В действительности безразличие для нас так же неестественно, как непереносимо состояние, когда мы не делаем выбора между двумя не вполне отчетливыми противоположными импульсами. То и другое – типичная опасность, которой угрожает нам жизнь в большом городе, и от обеих нас спасает антипатия – начальная стадия действенного антагонизма. Антипатия держит людей на расстоянии друг от друга; без нее городскую жизнь вести было бы невозможно. Более или менее выраженные антипатии, их смешения, ритм их возникновения и исчезновения, формы, в которых они проявляются, – все это вместе с собственно объединяющими мотивами составляет нераздельное единство жизни большого города; то, что непосредственно воспринимается в этой жизни как диссоциация, на поверку оказывается лишь одной из элементарных форм социализации.
Конечно, сами по себе отношения противостояния и борьбы не способны создать общества; они коррелируют с объединяющими энергиями и лишь вместе с ними образуют конкретное жизненное единство, группу. Однако они ничем не отличаются от прочих форм отношений, которые социология вычленяет из многообразия действительного бытия.
Ни любовь или разделение труда, ни дружба или объединяющая неприязнь к кому-то третьему, ни партийная принадлежность, ни порядок начальствования или подчинения не могут создать историческое единство или мало-мальски долго поддерживать его существование, если они господствуют в нем безраздельно. Но даже если такое единство имело бы место, внутри него было бы множество отчетливо различимых по форме отношений. Такова природа человеческих душ; даже в самых элементарных единствах они никогда не бывают связаны друг с другом лишь одной какой-то нитью, как ни стремится научный анализ специфицировать и фиксировать связующие силы.

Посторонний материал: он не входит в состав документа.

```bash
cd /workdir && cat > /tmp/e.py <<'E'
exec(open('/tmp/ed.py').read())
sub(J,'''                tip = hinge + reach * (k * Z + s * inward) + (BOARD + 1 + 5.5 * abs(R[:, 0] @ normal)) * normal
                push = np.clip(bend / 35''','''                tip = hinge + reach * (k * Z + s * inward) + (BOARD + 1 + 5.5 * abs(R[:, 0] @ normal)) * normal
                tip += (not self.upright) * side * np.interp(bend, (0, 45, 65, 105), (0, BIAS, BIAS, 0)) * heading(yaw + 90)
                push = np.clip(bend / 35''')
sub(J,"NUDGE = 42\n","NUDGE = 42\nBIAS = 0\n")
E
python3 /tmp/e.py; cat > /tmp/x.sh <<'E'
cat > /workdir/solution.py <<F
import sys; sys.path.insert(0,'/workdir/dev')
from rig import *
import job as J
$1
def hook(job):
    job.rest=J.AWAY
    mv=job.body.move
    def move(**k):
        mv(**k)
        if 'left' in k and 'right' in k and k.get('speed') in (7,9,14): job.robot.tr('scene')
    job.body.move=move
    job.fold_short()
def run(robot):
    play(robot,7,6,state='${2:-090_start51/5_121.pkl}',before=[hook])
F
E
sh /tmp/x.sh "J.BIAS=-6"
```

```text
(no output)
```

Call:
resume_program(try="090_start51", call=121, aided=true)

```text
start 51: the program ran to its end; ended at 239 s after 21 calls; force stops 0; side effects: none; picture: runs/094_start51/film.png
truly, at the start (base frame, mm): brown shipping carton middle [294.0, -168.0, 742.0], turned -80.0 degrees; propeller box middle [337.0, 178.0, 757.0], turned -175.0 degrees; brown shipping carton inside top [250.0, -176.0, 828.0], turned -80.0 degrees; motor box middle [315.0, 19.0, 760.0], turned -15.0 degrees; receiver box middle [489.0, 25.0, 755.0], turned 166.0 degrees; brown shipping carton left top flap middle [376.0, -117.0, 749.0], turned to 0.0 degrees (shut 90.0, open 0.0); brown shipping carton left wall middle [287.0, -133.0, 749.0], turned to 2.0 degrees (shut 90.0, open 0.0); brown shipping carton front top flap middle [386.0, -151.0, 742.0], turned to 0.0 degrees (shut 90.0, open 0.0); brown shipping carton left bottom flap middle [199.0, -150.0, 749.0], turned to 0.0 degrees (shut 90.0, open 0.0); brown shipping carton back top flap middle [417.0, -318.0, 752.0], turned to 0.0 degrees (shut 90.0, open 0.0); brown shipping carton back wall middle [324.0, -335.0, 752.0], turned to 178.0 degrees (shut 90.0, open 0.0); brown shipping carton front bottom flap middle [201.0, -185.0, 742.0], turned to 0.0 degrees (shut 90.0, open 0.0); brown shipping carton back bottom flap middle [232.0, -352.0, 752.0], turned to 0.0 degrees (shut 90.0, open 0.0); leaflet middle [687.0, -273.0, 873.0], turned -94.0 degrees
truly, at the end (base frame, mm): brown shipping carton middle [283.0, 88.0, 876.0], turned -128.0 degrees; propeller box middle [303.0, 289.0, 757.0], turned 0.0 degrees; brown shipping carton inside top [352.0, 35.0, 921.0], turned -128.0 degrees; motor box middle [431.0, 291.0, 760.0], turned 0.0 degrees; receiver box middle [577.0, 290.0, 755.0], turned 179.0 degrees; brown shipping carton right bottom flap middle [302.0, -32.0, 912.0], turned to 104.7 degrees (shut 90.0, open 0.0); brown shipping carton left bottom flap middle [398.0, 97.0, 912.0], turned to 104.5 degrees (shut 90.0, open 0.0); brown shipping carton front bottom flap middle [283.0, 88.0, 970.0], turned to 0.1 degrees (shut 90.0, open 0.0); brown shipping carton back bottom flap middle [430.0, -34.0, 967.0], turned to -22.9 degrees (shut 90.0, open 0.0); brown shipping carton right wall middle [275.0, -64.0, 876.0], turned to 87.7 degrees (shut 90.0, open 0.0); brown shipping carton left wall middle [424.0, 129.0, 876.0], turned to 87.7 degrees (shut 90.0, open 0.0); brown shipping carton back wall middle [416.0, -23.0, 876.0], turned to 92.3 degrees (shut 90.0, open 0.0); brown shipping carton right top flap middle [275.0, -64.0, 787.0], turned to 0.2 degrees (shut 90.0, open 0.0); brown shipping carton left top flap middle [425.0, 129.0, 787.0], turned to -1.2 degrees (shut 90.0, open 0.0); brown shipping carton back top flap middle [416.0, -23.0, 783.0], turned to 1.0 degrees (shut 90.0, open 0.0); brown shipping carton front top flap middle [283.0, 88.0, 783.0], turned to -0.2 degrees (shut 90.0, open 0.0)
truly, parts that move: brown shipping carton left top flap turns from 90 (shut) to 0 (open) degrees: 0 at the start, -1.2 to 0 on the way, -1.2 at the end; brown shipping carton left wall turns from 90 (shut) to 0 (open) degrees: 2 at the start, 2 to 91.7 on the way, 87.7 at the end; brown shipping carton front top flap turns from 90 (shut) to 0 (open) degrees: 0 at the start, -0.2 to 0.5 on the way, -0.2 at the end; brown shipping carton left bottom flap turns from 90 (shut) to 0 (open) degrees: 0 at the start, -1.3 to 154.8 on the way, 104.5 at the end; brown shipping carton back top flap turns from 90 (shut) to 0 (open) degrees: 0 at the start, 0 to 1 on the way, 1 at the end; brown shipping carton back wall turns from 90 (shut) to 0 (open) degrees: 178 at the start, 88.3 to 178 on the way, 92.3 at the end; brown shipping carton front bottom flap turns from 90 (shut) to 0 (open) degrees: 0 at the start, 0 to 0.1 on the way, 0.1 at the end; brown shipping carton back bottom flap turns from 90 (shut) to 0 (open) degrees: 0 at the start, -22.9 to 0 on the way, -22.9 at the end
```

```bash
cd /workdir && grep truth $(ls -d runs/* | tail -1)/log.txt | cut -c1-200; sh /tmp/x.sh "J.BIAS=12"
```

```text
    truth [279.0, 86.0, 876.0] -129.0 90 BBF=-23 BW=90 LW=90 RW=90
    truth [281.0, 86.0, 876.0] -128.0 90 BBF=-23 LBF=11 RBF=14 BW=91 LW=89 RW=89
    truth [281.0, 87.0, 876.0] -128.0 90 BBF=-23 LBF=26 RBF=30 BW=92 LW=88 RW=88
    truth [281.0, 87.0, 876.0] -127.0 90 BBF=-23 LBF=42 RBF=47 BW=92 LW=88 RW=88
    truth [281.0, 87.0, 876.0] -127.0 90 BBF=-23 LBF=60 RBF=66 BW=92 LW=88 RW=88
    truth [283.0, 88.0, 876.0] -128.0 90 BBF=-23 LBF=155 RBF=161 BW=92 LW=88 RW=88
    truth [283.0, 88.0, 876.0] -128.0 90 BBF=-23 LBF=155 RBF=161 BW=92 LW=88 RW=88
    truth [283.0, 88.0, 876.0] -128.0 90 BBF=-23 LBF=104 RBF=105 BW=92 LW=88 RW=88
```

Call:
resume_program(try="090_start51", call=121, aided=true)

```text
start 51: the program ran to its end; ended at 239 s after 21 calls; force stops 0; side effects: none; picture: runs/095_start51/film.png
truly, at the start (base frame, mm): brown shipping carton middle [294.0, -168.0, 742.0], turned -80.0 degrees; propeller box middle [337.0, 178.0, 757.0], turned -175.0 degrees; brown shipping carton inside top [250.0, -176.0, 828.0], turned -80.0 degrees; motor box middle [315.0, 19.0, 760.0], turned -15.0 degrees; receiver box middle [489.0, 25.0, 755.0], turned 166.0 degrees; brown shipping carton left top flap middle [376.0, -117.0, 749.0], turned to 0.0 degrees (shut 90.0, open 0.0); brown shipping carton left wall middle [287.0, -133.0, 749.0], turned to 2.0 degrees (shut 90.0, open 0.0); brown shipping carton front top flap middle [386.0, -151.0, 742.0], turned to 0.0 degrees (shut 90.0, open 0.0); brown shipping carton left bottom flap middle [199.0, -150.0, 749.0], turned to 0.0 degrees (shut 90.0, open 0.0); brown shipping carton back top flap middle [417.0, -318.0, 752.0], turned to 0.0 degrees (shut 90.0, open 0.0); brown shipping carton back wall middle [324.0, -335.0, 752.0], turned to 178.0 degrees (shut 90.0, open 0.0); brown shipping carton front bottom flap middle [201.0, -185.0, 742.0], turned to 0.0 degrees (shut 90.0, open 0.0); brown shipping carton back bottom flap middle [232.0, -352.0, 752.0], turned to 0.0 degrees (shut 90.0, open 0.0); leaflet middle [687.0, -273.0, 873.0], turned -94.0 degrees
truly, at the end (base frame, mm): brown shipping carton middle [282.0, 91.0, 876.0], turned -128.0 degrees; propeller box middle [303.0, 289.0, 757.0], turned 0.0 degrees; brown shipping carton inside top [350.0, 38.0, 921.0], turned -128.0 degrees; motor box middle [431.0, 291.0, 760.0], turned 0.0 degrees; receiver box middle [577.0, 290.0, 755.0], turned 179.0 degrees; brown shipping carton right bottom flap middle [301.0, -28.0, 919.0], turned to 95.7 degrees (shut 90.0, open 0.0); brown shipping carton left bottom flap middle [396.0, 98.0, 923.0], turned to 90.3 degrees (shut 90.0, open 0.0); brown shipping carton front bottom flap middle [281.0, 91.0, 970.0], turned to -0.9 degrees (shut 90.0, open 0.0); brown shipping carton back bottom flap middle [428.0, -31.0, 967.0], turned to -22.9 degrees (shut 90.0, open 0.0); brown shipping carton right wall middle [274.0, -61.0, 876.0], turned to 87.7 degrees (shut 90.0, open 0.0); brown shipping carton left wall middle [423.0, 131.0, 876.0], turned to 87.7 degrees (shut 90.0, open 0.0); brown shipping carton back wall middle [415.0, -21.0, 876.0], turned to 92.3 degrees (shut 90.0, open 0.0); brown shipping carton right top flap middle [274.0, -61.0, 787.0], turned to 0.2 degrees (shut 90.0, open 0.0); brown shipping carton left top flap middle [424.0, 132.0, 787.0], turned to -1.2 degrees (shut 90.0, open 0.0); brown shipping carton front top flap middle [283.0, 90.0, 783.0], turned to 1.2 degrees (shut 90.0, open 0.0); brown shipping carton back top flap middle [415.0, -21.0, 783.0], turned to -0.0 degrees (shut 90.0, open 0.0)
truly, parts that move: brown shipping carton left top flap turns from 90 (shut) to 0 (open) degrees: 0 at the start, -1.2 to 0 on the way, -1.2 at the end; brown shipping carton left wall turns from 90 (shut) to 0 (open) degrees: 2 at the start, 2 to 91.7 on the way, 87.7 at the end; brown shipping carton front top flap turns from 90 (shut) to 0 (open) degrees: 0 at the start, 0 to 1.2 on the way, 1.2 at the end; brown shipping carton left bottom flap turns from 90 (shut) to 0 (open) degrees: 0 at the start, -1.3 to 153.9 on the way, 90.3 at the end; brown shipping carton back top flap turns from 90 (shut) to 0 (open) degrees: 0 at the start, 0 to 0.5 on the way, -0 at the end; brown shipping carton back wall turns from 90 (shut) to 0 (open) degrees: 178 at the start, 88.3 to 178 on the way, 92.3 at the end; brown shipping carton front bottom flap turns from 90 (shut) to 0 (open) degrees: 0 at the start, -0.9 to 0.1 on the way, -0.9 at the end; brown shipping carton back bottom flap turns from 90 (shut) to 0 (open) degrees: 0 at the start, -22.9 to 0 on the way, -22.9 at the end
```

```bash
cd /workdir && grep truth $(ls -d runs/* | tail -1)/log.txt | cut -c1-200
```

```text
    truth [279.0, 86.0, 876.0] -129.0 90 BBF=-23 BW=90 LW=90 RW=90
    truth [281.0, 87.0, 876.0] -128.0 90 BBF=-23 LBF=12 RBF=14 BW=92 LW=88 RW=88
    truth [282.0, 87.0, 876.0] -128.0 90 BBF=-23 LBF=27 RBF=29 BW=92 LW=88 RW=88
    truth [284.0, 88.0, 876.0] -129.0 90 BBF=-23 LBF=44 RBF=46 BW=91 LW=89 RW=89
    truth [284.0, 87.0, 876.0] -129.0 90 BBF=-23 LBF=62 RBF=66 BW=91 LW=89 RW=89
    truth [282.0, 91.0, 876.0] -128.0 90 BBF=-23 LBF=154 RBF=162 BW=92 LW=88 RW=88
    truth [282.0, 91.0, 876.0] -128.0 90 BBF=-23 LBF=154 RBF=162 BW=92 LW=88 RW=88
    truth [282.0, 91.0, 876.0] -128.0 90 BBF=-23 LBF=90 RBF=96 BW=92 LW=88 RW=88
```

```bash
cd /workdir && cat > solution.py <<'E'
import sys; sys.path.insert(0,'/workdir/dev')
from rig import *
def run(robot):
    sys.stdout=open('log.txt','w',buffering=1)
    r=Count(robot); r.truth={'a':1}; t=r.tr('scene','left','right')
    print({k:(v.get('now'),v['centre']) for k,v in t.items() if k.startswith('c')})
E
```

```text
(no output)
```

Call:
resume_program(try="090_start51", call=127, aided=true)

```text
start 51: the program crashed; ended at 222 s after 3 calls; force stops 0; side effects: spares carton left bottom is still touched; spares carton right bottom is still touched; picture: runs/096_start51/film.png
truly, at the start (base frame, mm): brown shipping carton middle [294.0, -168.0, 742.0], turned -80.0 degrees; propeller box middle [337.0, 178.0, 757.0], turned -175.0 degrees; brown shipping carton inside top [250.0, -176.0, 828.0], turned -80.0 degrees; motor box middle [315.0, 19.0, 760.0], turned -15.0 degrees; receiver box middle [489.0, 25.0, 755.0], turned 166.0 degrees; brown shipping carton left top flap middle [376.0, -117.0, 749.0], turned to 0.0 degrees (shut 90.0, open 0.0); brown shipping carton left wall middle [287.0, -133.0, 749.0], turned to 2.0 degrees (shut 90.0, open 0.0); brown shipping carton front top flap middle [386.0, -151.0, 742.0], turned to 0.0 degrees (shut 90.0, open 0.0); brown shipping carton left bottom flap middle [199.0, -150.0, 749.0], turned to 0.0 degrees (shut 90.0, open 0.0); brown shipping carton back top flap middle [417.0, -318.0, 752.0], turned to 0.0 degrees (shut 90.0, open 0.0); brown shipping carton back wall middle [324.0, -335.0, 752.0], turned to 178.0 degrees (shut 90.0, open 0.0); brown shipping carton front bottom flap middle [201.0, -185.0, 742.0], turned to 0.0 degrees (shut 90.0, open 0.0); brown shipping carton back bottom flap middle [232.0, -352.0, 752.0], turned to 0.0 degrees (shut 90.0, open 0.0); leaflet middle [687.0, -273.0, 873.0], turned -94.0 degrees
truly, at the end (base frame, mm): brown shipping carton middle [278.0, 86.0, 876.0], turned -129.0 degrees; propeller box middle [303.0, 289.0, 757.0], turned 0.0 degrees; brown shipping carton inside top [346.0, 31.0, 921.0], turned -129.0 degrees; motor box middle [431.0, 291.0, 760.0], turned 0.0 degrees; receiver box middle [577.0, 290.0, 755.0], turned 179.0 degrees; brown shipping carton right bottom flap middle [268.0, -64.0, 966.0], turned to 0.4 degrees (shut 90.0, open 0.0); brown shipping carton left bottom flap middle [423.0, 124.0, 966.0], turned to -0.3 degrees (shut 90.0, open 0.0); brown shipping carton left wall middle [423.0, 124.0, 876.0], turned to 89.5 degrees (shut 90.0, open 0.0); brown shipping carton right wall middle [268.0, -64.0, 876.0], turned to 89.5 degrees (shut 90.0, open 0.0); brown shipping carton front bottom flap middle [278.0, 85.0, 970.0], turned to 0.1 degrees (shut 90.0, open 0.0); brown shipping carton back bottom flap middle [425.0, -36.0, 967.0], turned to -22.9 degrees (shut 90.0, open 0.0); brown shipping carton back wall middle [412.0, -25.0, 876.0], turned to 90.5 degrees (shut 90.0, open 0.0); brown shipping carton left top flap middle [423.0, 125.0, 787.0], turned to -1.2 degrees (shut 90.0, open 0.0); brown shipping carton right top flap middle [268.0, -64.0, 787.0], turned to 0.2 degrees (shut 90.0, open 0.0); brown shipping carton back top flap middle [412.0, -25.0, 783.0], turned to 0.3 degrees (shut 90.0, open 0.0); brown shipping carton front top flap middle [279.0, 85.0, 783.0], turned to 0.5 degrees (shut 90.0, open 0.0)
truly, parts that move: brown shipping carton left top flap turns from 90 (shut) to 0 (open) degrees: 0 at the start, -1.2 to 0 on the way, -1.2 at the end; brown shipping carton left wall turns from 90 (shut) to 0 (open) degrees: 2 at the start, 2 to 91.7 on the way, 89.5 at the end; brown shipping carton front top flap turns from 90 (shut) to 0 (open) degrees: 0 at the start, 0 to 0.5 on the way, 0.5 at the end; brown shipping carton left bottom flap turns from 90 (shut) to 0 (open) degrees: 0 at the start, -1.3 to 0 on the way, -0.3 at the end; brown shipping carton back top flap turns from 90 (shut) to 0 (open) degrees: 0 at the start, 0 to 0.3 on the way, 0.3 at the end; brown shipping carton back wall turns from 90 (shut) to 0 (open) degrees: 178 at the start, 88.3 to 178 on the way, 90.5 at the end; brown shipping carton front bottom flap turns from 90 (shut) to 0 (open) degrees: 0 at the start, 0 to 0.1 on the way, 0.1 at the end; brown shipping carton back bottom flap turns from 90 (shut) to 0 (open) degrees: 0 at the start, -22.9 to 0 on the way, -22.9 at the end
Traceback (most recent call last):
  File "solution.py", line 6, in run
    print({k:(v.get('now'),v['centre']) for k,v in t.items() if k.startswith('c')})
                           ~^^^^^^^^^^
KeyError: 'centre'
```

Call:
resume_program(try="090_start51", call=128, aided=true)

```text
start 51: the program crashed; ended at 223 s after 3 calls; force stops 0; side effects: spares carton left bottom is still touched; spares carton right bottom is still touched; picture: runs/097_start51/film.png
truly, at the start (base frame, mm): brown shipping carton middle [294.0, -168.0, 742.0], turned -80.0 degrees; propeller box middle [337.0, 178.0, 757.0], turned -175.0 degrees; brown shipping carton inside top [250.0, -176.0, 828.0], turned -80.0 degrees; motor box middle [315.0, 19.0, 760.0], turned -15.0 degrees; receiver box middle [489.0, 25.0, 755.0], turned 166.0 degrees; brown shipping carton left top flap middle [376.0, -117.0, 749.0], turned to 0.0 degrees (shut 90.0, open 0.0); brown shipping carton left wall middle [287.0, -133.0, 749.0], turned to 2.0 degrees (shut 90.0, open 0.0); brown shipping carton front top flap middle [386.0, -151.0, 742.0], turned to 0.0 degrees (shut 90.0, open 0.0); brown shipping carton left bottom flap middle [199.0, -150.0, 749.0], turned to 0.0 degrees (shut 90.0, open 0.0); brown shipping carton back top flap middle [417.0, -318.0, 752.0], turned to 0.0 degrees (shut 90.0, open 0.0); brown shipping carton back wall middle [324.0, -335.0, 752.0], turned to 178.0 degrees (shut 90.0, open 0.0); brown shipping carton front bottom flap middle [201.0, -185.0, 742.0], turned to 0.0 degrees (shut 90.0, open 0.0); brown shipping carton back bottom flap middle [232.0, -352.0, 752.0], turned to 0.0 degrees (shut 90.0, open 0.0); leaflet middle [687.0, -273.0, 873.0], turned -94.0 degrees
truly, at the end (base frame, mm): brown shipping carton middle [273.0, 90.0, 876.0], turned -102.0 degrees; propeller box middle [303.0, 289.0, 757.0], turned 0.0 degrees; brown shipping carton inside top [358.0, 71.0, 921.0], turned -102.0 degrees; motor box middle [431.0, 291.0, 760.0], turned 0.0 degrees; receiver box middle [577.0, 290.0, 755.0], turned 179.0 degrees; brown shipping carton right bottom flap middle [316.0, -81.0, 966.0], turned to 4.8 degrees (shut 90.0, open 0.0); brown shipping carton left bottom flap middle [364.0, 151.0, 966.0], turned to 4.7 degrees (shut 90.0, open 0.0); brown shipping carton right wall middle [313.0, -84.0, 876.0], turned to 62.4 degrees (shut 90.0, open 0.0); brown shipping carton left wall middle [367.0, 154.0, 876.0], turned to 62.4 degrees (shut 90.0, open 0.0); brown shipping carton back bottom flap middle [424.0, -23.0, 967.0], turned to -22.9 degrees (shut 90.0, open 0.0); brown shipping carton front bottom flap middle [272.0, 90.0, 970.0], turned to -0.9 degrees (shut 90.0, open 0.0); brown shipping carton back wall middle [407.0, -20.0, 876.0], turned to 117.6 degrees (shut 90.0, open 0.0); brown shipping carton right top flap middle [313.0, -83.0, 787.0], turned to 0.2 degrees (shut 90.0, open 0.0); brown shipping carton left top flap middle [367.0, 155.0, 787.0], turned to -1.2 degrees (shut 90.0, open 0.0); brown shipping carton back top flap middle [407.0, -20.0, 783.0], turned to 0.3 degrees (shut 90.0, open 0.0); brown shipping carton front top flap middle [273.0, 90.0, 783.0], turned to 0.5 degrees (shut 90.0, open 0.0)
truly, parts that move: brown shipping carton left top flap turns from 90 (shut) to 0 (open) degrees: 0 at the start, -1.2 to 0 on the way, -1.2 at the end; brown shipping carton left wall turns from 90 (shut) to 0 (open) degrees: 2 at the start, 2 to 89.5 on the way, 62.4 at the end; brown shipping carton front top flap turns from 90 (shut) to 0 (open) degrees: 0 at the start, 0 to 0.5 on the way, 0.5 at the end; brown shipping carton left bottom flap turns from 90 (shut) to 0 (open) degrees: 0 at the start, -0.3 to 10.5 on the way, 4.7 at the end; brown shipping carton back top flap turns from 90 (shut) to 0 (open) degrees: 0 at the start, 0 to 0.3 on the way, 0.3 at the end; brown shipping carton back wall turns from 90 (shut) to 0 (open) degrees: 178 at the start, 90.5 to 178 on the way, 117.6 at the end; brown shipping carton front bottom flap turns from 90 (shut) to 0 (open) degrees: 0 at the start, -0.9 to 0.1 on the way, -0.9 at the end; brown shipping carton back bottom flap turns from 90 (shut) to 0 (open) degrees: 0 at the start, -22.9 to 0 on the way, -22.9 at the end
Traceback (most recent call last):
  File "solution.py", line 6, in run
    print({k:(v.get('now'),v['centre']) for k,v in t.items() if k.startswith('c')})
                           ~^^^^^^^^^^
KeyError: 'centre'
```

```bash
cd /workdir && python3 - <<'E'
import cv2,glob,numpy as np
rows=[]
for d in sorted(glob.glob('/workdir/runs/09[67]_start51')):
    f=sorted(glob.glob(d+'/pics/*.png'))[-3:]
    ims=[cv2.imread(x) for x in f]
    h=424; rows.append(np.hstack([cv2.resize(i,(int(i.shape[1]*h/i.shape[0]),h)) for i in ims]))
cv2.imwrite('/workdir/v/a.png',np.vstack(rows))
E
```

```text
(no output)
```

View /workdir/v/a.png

Если взглянуть на дело с другой стороны, выходя за рамки поставленной проблемы, можно предположить, что всякое разложение межчеловеческих отношений на определенные составляющие – вещь чисто субъективная: связь между отдельными элементами общества может быть чем-то абсолютно единым, но это единство непостижимо для нашего разума. Чем богаче и насыщеннее отношения, чем более многообразным содержанием они живут, тем сильнее сознаем мы это мистическое единство, однако нам не остается ничего иного, как представлять его в виде равнодействующей множества разных взаимосвязанных энергий. Мы представляем, как эти энергии ограничивают и модифицируют друг друга, и приходим к более или менее целостной картине, которой объективная действительность достигла гораздо более простым и единым путем, к сожалению, недоступным для изучающего ее рассудка.
Это относится и к процессам, происходящим в отдельной душе. В каждый момент эти процессы настолько сложны, скрывают под собой такую полноту многообразных, порой противоречивых порывов, что любое описание их с помощью понятий нашей психологии неизбежно будет несовершенным и, строго говоря, ложным. К тому же любые два момента душевной жизни связаны между собой не одной, а множеством нитей. То, что аналитическая мысль предполагает о недоступном ей единстве души, – всего лишь образ, картина.
Многое, что мы представляем, как смешение разных чувств, как соединение многообразных побуждений, как конкуренцию противоречивых ощущений, само по себе абсолютно едино. Но у рассудка, строящего свои умозаключения задним числом, просто нет схемы для такого единства и ему приходится конструировать образ единой реальности в виде результирующей множества элементов.
Когда какие-то вещи одновременно притягивают нас и отталкивают, когда чей-то поступок одновременно обнаруживает благородные и низкие черты характера, когда в нашем чувстве к другому человеку присутствуют и уважение, и дружба, отеческие или материнские и одновременно эротические импульсы, или эстетическая и одновременно этическая оценка, – все эти вещи сами по себе, как действительные душевные явления, представляют собой нередко нечто абсолютно единое, но мы способны описать их лишь косвенно, через разные аналогии, сравнивая с предшествующими мотивами или последующими внешними проявлениями. Таким образом, нечто простое и единое мы представляем в виде целой симфонии многообразных душевных движений.